When Nezumi saw the Woman of the Snows between portals, an ice harpoon stuck into Anthony Peak. Yuki-Onna was drawn from that purple snow plain by Nezumi passing through. He was freezing from his insides out.
It was no more than he deserved – but it was her fault.
She was too hard on him. He had helped – reluctantly – and was paying for it.
She didn’t know if Yuki-Onna was her r
eal mother or progenitor of her bloodline or a household deity for frost vampires, but there was a connection. She must persuade the Snow Queen to let the poor thief go.
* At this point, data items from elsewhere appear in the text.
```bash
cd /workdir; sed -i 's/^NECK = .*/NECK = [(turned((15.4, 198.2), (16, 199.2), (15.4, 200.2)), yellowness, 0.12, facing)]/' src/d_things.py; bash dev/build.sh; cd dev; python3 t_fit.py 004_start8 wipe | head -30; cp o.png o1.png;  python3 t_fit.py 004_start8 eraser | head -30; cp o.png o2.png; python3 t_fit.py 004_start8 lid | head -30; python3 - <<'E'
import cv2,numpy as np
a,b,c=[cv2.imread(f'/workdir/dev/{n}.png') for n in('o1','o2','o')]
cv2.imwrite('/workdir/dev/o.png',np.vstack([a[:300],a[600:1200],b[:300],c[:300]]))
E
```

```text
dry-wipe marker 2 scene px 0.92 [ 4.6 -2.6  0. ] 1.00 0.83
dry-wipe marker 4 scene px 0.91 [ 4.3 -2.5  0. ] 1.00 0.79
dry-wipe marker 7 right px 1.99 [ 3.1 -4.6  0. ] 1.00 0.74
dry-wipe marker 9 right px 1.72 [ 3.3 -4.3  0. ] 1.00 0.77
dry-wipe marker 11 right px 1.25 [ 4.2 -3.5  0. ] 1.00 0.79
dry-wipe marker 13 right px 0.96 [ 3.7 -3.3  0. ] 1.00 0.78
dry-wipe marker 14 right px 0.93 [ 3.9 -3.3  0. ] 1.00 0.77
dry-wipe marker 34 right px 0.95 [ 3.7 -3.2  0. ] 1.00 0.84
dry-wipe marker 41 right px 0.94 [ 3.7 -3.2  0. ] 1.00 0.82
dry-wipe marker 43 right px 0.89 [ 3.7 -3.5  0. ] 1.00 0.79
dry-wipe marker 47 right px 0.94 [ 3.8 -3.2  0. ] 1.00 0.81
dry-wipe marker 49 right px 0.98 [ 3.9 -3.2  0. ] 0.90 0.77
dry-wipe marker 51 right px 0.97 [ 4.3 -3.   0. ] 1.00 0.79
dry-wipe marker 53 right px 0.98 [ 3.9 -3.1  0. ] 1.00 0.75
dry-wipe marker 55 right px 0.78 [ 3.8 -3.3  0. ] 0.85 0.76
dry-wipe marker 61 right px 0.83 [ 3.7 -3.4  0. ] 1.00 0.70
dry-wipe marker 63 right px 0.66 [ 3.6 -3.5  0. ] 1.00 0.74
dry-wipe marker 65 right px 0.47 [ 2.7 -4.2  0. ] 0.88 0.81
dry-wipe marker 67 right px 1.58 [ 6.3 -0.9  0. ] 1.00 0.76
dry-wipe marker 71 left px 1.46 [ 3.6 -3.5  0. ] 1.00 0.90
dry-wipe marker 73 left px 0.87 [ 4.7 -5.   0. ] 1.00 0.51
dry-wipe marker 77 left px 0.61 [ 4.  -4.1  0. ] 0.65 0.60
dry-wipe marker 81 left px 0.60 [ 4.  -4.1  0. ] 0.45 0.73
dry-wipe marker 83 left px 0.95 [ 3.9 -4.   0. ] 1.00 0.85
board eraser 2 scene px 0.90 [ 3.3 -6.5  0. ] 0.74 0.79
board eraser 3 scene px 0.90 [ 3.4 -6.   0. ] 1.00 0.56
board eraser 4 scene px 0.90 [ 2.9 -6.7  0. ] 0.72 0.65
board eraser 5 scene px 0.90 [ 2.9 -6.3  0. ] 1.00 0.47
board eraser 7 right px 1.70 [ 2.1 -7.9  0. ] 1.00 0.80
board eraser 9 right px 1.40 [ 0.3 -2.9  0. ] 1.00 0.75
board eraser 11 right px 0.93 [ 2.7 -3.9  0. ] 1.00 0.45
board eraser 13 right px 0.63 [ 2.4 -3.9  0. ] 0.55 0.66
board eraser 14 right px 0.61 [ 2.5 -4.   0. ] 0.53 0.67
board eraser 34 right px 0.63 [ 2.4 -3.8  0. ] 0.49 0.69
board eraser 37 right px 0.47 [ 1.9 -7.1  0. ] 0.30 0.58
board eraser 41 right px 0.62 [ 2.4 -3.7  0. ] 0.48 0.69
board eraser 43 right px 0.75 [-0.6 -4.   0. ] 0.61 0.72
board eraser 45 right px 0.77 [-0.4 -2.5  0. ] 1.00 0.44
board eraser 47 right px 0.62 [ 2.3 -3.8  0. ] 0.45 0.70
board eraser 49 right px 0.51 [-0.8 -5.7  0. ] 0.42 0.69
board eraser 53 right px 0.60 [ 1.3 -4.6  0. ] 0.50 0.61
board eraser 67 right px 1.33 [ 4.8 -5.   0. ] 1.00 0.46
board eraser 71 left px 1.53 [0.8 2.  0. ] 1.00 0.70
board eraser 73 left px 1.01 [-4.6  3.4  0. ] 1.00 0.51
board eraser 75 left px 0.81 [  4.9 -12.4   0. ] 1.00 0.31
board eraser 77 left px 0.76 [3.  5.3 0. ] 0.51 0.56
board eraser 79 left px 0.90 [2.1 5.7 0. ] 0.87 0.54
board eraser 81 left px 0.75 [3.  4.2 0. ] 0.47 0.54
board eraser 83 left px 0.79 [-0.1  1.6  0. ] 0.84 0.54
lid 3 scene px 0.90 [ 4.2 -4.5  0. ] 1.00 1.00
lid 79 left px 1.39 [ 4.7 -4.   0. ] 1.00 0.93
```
Another harpy descended on Mr Peak.
Mrs Van Epp gripped his tailcoat lapels and shouted in his face. Nezumi could guess which bone she had to pick.
From her blazer pocket Nezumi took the ruby Mr Peak had spat out.
It wasn’t just a jewel, but a lens. An electric component.
She held it in front of Mrs Van Epp’s eyes. Its glow reddened her face. She calmed down.
Without thanking her – or apologising to Mr Peak – Mrs Van Epp snatched the ruby and fit it back into her tiara. She twisted it like a knob. The coronet shapeshifted, lowering arms that formed an earpiece and a throat microphone.
Mrs Van Epp’s tiara was a telephone!
‘Persian Kitty to Platform One,’ she said. ‘Code Magenta, Code Magenta. Deploy the Black Manta.’
Her piece said, Mrs Van Epp took off her headset and sat down.
‘We’re done,’ she said. ‘We don’t get home.’
WINGMAN PAUL METCALF
The klaxon whooped throughout Platform One.
Wings Over the World’s doughnut-shaped, high-atmosphere base was radar-invisible, beyond the ken (and the gunsights) of any nation. Personnel were recruited from around the globe, but owed allegiance only to the Council of Directors. Air was so thin and temperature so low at this altitude only vees could serve on the station. Tasked with waiting for the worst.
In a good year, the klaxon never sounded except for Operational Readiness Inspections.
1999 had been twenty minutes away from being a good year.
Metcalf sat in his unlit cabin, as he did every duty shift. In his flight-suit. Gear ready and at hand. Not watching telly, reading, listening to music. Not even meditating. Just waiting. Wing Navigator Hayata joked about his monastic inclination. Metcalf knew no other way to conduct himself in this afterlife.
His duty was serious.
He was new-born vee. Ex-SAS, killed in the Falklands. Turned by a jolt of Lady Syrie’s blood. Many Wingmen were her get, though she spent little time with them. Once her pick was made, Dr Devilers took over with syringes, pumps and tubes.